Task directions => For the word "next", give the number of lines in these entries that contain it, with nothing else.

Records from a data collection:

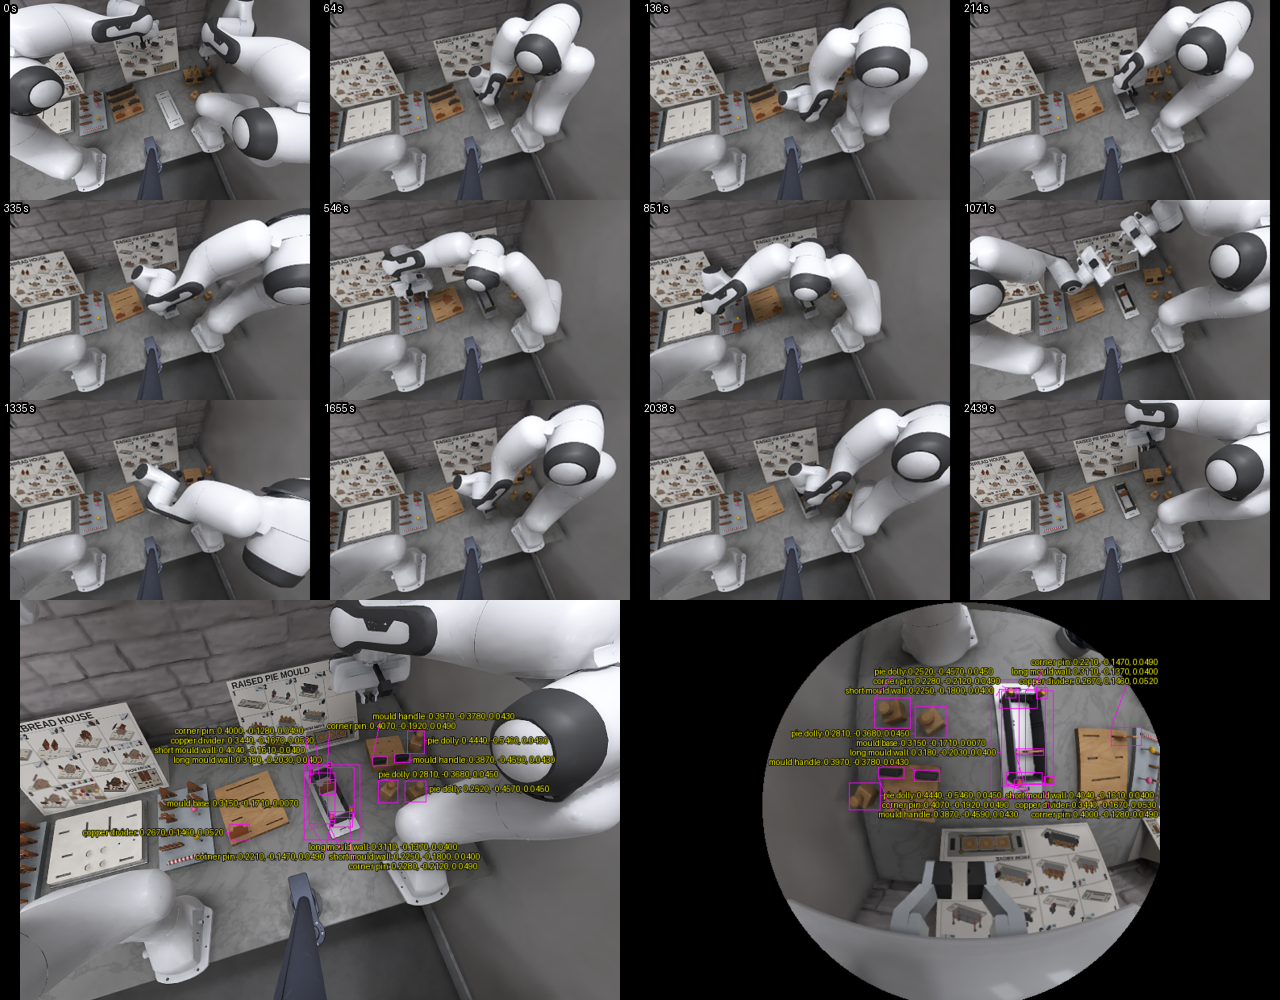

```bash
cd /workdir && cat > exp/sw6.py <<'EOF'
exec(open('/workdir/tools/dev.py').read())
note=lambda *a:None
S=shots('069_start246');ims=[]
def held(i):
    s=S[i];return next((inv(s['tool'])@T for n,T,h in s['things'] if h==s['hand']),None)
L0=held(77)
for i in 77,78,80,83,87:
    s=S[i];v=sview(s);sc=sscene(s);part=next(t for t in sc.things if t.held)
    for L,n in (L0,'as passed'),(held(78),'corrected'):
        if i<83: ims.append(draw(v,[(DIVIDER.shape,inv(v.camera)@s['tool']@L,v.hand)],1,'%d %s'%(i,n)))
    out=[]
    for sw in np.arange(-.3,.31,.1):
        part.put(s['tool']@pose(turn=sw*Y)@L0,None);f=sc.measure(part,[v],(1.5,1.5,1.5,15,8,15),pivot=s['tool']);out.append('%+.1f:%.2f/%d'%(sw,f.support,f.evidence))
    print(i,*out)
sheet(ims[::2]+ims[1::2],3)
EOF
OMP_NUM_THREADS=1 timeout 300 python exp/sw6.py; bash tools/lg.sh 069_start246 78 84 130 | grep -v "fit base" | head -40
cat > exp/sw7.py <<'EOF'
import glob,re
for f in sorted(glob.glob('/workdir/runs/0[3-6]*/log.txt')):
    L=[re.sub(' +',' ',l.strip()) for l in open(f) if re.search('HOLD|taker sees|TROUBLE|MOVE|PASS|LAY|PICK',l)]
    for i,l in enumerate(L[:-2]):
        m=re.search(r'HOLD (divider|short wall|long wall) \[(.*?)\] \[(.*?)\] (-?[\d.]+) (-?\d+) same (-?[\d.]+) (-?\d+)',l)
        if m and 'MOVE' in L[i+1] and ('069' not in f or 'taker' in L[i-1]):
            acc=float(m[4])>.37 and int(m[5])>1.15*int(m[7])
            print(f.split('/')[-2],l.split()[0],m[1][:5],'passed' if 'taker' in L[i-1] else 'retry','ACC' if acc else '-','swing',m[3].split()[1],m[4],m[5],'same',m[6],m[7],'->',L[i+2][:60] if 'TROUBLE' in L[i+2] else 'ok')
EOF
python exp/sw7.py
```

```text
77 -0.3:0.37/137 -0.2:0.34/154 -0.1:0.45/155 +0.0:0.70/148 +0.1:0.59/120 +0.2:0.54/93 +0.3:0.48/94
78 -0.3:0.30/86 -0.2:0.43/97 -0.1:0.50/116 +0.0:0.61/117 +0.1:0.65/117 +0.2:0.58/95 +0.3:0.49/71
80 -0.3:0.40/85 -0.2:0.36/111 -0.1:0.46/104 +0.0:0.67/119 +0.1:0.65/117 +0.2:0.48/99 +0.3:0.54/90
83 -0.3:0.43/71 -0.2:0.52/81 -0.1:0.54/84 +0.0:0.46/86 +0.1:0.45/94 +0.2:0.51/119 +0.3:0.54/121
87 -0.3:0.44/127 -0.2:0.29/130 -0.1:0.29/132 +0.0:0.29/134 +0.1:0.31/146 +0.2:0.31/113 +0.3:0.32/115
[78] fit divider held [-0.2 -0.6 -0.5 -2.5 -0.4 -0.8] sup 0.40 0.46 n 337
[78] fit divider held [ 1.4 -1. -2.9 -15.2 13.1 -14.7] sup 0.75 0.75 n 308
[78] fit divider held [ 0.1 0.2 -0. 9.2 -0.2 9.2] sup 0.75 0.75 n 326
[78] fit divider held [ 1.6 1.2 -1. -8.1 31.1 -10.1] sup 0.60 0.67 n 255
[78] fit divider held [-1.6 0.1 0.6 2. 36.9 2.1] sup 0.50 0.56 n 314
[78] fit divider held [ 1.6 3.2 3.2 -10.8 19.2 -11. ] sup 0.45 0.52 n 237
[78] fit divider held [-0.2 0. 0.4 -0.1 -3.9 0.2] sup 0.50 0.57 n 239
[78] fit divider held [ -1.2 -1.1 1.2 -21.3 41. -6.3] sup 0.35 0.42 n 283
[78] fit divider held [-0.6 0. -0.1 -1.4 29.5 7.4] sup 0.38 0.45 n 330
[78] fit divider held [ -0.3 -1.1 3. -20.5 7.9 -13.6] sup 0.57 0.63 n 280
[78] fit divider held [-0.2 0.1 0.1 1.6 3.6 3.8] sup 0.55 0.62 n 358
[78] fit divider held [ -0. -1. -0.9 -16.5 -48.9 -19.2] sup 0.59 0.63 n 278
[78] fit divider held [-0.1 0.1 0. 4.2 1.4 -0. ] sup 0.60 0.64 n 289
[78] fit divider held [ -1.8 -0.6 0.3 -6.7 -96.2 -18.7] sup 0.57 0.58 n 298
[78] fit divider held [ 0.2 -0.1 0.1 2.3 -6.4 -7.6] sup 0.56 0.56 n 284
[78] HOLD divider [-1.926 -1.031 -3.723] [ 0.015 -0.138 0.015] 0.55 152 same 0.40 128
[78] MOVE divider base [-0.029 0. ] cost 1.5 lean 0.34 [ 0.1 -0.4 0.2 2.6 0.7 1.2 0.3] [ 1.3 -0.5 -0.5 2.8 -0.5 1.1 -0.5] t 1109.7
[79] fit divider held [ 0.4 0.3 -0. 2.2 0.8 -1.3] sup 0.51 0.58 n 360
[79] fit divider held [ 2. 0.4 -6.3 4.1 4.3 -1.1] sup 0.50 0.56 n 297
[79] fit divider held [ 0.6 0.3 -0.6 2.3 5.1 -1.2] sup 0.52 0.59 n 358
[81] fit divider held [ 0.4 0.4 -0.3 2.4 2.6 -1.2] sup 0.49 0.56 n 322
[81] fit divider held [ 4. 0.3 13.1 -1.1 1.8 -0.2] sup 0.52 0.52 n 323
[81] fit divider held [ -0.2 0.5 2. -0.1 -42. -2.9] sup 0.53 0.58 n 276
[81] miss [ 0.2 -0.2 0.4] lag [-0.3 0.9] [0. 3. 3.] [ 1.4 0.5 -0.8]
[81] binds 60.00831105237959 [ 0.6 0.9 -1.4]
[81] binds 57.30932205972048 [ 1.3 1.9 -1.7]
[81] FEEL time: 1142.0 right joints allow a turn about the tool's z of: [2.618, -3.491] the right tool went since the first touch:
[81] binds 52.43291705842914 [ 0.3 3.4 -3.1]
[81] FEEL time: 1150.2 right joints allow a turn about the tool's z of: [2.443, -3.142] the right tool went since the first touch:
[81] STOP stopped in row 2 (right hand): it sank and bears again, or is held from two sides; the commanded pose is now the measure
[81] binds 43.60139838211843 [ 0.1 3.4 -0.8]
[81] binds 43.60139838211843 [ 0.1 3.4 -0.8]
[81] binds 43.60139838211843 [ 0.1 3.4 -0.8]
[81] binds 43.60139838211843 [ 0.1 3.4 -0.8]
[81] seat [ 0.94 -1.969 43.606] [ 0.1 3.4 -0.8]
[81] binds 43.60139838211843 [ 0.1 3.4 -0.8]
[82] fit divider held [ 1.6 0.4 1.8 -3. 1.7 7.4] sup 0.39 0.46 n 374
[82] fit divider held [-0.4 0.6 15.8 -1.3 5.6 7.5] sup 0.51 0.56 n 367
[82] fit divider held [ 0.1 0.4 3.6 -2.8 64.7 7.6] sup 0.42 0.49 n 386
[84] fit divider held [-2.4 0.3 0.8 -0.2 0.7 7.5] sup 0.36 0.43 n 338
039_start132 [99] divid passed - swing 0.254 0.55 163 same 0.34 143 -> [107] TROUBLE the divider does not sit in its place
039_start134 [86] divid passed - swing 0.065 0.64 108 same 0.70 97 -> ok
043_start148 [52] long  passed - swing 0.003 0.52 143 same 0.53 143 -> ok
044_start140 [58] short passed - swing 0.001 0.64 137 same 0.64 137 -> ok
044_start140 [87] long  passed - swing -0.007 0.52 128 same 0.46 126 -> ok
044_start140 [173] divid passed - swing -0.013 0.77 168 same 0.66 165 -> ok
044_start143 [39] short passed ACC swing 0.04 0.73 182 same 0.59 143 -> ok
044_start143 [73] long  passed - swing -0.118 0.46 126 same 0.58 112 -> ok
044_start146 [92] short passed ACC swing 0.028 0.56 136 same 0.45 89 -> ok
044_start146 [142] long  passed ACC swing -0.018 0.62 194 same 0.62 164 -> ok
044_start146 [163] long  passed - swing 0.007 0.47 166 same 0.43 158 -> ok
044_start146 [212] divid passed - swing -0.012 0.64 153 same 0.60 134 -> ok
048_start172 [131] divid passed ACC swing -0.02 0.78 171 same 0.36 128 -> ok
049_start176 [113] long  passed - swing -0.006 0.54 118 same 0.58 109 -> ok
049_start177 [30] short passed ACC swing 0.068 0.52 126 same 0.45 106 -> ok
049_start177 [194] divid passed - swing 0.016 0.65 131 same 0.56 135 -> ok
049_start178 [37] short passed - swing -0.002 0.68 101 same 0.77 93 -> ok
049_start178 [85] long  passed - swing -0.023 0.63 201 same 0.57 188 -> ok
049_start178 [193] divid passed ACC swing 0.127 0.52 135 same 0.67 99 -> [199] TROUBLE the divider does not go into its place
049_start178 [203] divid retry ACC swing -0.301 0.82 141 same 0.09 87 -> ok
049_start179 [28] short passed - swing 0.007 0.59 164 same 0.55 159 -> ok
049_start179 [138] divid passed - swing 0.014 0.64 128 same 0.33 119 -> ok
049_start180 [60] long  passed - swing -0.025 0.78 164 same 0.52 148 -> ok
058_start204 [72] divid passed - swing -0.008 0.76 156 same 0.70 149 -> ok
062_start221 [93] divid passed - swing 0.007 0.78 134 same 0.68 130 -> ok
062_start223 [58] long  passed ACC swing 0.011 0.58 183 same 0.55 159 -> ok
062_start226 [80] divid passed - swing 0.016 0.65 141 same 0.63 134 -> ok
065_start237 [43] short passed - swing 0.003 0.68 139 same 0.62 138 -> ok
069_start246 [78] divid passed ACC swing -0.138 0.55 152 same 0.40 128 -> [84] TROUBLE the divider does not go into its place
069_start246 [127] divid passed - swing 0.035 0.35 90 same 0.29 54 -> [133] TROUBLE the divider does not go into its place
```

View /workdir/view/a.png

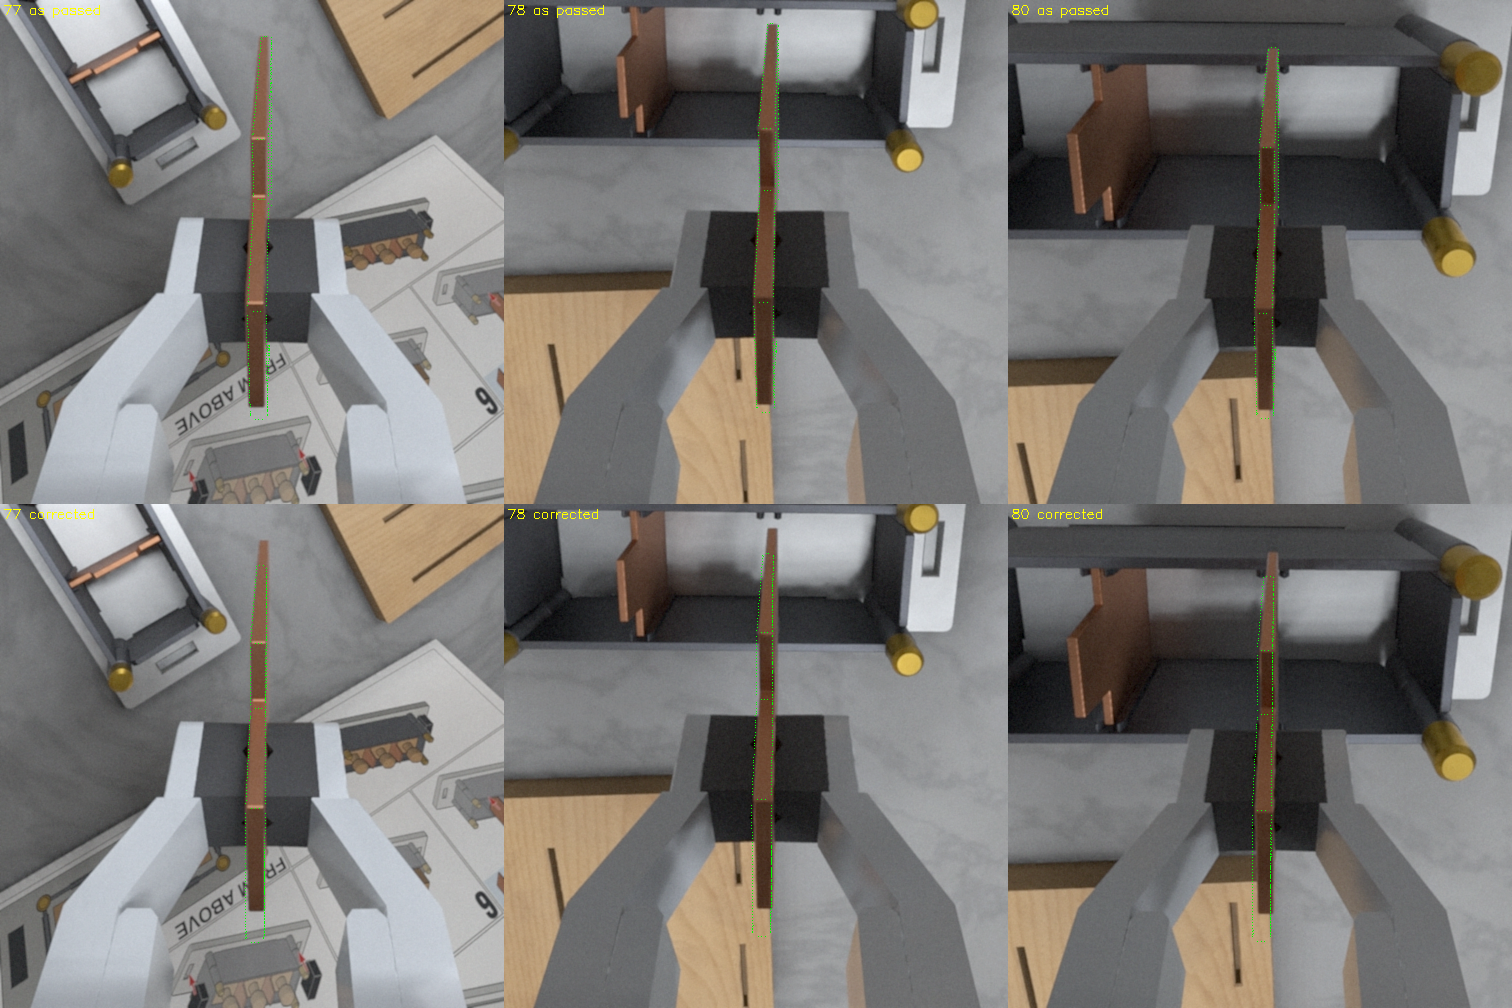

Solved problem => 2